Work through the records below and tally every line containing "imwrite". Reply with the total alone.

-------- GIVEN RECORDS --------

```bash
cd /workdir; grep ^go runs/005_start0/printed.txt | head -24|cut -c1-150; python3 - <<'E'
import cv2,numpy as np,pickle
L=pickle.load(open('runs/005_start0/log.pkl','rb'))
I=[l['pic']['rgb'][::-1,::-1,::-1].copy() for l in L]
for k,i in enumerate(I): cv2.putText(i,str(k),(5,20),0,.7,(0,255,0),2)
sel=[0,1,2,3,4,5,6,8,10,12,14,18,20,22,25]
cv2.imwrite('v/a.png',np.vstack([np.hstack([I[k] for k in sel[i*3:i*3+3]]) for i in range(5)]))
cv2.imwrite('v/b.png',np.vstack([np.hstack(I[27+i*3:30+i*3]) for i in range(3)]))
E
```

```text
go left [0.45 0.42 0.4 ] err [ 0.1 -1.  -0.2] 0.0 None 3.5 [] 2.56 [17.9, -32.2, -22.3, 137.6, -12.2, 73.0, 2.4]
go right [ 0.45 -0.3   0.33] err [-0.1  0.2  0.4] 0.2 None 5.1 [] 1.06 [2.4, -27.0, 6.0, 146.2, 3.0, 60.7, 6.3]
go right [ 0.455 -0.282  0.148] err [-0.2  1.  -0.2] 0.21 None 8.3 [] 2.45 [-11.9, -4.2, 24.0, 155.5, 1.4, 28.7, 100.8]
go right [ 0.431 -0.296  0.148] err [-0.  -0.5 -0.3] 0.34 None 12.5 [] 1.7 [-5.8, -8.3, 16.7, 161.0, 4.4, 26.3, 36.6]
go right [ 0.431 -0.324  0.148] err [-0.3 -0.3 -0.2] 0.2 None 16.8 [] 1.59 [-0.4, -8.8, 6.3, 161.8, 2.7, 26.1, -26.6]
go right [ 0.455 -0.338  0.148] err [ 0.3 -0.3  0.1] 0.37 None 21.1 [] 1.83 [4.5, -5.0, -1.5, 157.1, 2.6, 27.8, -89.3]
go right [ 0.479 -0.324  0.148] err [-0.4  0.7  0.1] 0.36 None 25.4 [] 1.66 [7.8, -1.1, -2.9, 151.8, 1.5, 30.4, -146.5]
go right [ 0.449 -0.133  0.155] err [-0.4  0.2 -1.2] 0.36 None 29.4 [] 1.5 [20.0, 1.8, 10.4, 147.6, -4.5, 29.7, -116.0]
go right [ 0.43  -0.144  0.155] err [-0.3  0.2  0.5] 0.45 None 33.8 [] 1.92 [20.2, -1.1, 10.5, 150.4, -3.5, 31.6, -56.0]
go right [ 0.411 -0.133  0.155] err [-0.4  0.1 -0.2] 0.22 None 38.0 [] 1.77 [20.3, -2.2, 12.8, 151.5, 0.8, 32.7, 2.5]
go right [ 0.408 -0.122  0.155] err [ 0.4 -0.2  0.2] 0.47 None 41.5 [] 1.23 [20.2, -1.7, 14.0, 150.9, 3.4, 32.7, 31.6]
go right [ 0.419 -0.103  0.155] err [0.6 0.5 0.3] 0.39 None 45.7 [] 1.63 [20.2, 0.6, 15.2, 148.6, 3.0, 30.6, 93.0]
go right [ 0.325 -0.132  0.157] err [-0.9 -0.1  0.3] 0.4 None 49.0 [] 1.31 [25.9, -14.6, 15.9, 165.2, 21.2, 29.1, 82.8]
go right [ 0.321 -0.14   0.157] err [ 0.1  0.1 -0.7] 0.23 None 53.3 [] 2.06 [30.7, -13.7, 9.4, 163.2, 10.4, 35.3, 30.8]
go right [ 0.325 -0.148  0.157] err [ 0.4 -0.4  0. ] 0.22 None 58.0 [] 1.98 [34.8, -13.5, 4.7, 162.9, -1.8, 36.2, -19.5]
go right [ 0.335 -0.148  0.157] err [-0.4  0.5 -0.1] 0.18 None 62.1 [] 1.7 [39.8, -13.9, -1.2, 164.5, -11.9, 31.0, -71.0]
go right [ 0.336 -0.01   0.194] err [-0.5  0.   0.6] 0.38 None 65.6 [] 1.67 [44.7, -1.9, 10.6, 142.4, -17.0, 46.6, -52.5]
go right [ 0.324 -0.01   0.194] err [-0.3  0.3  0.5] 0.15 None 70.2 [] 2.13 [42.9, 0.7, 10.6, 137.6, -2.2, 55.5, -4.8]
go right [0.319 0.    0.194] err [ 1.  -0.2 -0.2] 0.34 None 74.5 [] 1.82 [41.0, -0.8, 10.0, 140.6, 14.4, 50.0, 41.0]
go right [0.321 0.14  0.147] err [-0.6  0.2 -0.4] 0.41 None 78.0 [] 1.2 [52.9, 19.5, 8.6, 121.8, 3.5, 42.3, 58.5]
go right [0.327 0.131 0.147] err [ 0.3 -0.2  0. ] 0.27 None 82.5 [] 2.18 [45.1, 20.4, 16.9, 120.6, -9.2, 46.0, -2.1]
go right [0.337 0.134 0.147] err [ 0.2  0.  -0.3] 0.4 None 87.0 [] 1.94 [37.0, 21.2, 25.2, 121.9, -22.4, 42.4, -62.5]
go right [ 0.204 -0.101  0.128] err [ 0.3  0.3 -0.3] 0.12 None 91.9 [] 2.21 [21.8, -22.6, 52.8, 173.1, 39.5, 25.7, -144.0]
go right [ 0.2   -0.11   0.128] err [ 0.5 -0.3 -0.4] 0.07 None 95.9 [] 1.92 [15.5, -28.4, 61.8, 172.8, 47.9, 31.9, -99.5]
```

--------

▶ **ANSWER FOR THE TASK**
2